Rwandan Call and Response is some of the most ground breaking Call and Response in the World, because they don’t actually speak a language. They just make African sounding noises, and then respond with other African sounding noises. It’s art in it’s purest form. It doesn’t matter what is being said, but only the way in which it is being said. The raw human intention that lies beneath the sounds.
So anyway, this video is still totes undergroundballs and only has about 12,000 hits at the mo. But it’s rumored that the kid in the middle (Gahiji Hakizimana) has been scouted by Jay-Z, and is soon to be signed to Def Jam, and so he’s going to be fucking huge. DJ Wristy has already put his hand up to do a dub-step remix of this particular track. So now you can tell you friends that you heard him here first on TheVine, thanks to two guys who we would rather you didn’t mention, because we want to stay underground.
3. Breaded Cats
WARNING! If you were eating a slice of bread, and thinking that it would look really good with your cats face through it, then don’t bother, because it’s already been done to death. If you haven’t heard of cat breading, then you’ve probably been living under a fucking rock. But since there are so many people living under rocks these days, we figured that we better put it in the mainstream media to make sure that people know that it is NO LONGER COOL.
Yarh, I know that it’s disappointing, because it is totally fun to put your cats face through foods, but yarh. About 1 million people around the world already beat you to it.
We would also like to say, that there can be dangers associated with cat breading. Adrian and I used to have this beautiful little hairless Sphinx called Sid Vicious, and one day we got heaps stoned and tried to bread him (obviously back before everyone was doing it) but it all went wrong. Sid started getting totes bloated (which was really funny at the time because we were so stoned) but then he didn’t shit for about a week and we got totes worried. We meant to take Sid to the vet, but then Justin Hemmes invited us to this private party at the Ivy Pool and we didn’t go because the Ivy Pool is full of stuck up wankers, but we got invited to this other party down at the White Revolver, and we totally forgot about Sid. When we got home after a three day bender, Sid was suddenly dead. It turned out that Sid was gluten intolerant, and since we always fed him our leftovers (and we never eat gluten ourselves) we never had the chance to find out.

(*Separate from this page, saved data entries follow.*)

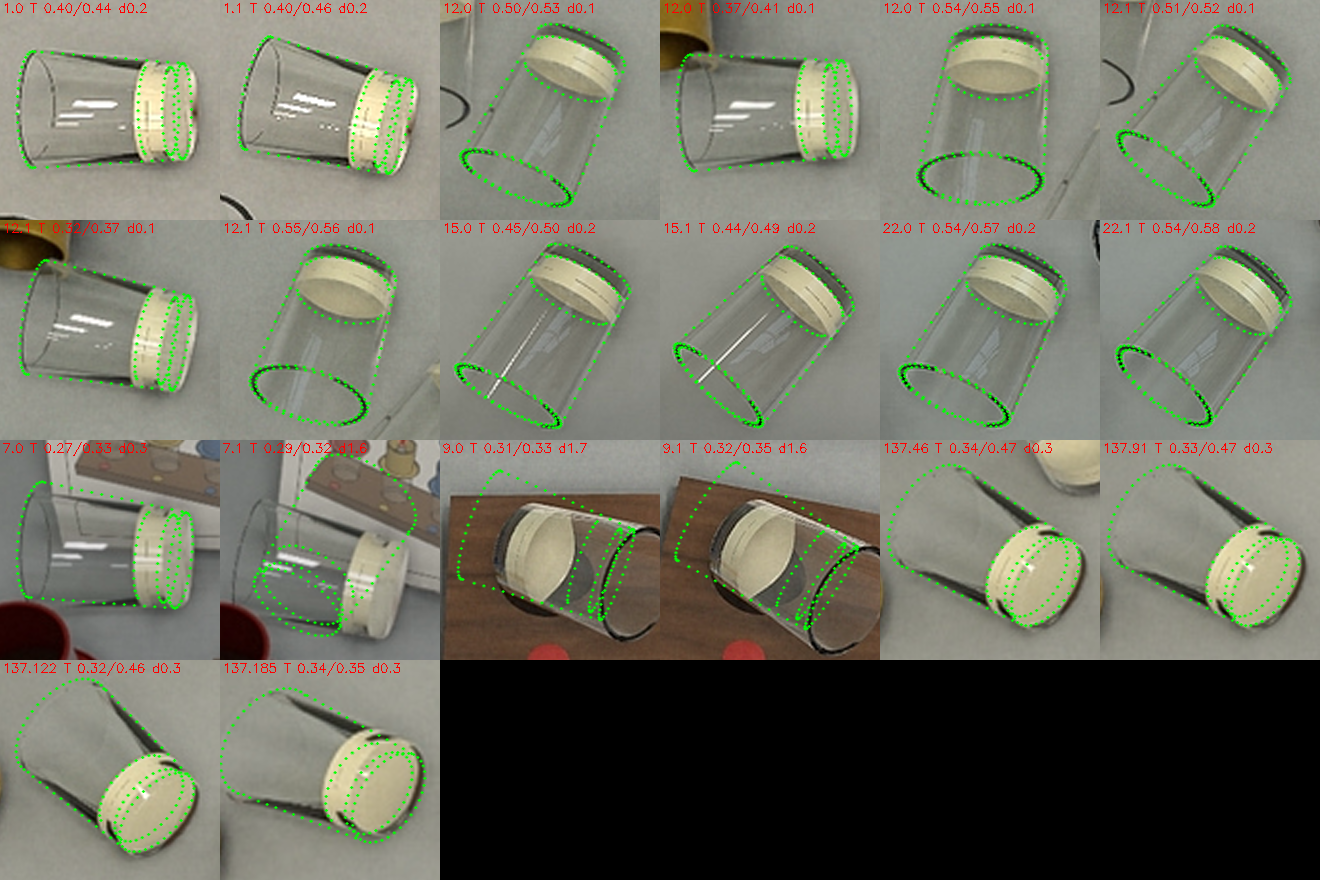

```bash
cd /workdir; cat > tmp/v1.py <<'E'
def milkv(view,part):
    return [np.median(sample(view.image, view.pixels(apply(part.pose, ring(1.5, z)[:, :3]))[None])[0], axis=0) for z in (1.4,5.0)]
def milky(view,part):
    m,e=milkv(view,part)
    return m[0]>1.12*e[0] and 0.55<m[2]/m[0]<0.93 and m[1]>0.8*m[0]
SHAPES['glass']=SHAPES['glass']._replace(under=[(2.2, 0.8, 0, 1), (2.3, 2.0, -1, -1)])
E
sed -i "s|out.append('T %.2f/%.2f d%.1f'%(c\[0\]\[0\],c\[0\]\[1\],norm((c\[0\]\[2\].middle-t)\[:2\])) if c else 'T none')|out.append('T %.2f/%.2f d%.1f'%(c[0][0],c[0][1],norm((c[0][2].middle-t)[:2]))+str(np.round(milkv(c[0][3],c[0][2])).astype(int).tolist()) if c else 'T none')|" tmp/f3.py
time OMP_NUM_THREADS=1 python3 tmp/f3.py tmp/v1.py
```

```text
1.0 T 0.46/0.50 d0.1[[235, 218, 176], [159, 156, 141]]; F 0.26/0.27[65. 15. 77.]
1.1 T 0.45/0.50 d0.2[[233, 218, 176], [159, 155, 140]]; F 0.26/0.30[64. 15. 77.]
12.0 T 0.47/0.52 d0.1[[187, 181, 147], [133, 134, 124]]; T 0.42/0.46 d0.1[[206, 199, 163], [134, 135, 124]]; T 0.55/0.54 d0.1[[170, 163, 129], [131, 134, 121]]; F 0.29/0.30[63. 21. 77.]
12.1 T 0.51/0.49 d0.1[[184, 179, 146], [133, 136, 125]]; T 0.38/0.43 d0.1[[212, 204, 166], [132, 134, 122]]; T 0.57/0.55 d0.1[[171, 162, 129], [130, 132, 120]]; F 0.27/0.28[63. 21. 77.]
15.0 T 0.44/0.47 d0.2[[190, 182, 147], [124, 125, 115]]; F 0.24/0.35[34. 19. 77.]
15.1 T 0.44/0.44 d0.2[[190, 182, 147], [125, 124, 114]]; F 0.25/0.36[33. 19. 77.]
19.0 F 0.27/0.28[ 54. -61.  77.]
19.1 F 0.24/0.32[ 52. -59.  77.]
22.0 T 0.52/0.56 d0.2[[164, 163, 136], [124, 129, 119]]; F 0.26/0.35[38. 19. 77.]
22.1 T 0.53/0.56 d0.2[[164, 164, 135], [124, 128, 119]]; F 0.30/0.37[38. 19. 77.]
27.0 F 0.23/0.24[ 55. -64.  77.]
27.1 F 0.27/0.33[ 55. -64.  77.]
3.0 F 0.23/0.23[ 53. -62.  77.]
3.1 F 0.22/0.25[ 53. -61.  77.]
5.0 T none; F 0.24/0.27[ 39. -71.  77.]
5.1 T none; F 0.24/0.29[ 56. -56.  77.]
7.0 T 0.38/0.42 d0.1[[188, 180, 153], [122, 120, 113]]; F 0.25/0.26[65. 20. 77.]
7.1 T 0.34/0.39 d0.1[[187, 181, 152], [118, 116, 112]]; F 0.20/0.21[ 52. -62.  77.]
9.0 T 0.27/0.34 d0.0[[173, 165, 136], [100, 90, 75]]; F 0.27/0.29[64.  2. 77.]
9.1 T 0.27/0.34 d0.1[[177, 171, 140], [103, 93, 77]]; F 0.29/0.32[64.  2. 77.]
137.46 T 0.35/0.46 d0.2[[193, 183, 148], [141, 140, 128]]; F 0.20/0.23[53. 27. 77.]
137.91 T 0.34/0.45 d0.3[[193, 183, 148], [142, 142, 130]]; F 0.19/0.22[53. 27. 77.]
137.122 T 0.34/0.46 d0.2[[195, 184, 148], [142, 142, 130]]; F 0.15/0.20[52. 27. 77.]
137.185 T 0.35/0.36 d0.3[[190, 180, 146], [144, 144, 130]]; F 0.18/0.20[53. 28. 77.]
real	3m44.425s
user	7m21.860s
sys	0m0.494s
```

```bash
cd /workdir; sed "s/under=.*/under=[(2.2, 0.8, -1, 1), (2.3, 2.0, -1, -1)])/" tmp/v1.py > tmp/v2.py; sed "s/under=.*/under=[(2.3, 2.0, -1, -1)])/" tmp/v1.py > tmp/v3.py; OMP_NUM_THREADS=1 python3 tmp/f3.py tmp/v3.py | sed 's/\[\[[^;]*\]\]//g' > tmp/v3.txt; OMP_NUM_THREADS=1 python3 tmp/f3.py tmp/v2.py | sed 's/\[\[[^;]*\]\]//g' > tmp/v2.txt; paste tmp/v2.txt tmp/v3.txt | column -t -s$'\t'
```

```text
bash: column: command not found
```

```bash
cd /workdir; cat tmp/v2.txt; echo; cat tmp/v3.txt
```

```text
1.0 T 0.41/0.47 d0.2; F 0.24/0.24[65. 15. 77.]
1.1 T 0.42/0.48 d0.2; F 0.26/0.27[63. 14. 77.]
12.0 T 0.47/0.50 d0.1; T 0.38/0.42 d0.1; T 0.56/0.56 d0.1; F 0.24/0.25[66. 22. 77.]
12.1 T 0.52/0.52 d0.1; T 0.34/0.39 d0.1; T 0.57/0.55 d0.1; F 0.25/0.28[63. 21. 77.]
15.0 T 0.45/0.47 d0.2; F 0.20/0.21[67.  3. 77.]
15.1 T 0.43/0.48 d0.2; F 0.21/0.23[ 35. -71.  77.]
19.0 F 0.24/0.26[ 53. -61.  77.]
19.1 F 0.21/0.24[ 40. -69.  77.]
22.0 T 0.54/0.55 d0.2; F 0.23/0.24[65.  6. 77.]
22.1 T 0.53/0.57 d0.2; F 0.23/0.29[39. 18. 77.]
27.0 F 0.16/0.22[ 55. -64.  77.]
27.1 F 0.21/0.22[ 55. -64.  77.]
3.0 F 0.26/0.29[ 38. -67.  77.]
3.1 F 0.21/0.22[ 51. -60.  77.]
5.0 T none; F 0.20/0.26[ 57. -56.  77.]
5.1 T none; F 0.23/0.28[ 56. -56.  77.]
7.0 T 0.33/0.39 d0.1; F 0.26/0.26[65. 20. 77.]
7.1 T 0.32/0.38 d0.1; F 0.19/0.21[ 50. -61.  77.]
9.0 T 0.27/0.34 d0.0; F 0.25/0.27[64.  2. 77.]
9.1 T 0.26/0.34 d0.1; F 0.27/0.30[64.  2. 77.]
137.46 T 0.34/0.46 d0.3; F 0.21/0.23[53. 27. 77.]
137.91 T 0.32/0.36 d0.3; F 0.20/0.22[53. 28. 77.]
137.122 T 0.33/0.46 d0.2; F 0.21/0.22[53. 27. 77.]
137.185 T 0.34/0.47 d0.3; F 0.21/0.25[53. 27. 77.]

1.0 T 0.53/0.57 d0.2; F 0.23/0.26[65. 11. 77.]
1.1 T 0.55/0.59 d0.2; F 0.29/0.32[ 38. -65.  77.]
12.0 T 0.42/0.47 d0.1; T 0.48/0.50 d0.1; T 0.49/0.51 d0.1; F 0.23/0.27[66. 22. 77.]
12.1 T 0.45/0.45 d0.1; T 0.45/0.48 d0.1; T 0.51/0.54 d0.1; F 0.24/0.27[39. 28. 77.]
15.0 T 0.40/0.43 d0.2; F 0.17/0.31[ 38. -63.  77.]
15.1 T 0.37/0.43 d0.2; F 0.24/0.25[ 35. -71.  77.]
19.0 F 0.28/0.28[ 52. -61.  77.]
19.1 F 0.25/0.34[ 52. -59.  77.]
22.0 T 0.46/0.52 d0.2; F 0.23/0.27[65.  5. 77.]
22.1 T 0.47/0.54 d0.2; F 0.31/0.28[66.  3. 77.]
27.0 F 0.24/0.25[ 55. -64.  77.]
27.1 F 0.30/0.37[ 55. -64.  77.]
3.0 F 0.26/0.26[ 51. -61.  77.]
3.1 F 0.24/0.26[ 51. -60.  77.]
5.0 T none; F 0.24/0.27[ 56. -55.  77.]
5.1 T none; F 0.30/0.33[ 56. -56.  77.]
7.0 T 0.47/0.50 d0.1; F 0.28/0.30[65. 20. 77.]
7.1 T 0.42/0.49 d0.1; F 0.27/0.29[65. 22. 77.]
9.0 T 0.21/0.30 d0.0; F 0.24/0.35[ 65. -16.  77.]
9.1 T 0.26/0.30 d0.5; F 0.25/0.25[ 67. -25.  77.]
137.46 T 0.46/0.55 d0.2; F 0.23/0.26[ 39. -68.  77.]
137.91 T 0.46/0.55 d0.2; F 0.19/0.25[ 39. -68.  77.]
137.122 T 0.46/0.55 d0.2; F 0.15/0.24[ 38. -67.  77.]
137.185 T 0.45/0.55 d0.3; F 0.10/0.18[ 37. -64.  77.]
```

Anywaysies, if you have never seen Cat Breading, have a looksie, and laugh about how stupid the cats look with bread on their faces, but remember not to do it yourself, because it’s not cool any more.
4. Man with Horse Head Plays Piano
The best thing about this next vidsie, is that it is TOTES underground. At the point of posting this article, it only has about 140 hits. It’s a vidsie of a man with a horse head playing the piano.
If you don’t want to see that, then there is something wrong with you. You are clinically insaarn. It’s amaze because he’s got a horse head, but he’s got a human shirt, and human hands, and he’s playing a piano. It is true art, at the highest level.
There is nothing else that I have to say about this video.
And that’s it for this month. I know that it’s called “Dom and Adrian Pick 5” but we only feel like picking 4, because nobody tells us what to do. If we wanna break the mould, then we’ll break the fucking mould. And we’ll do it before the mould has even set. This is the very first week of “Dom and Adrian Pick 5” and we’re already turning TheVine on its head. Imagine what will happen next month. Who knows what we’ll do, or if we’ll even submit an article at all. Sorry for having a go at life and for having better things to do than write articles. You better get used to it.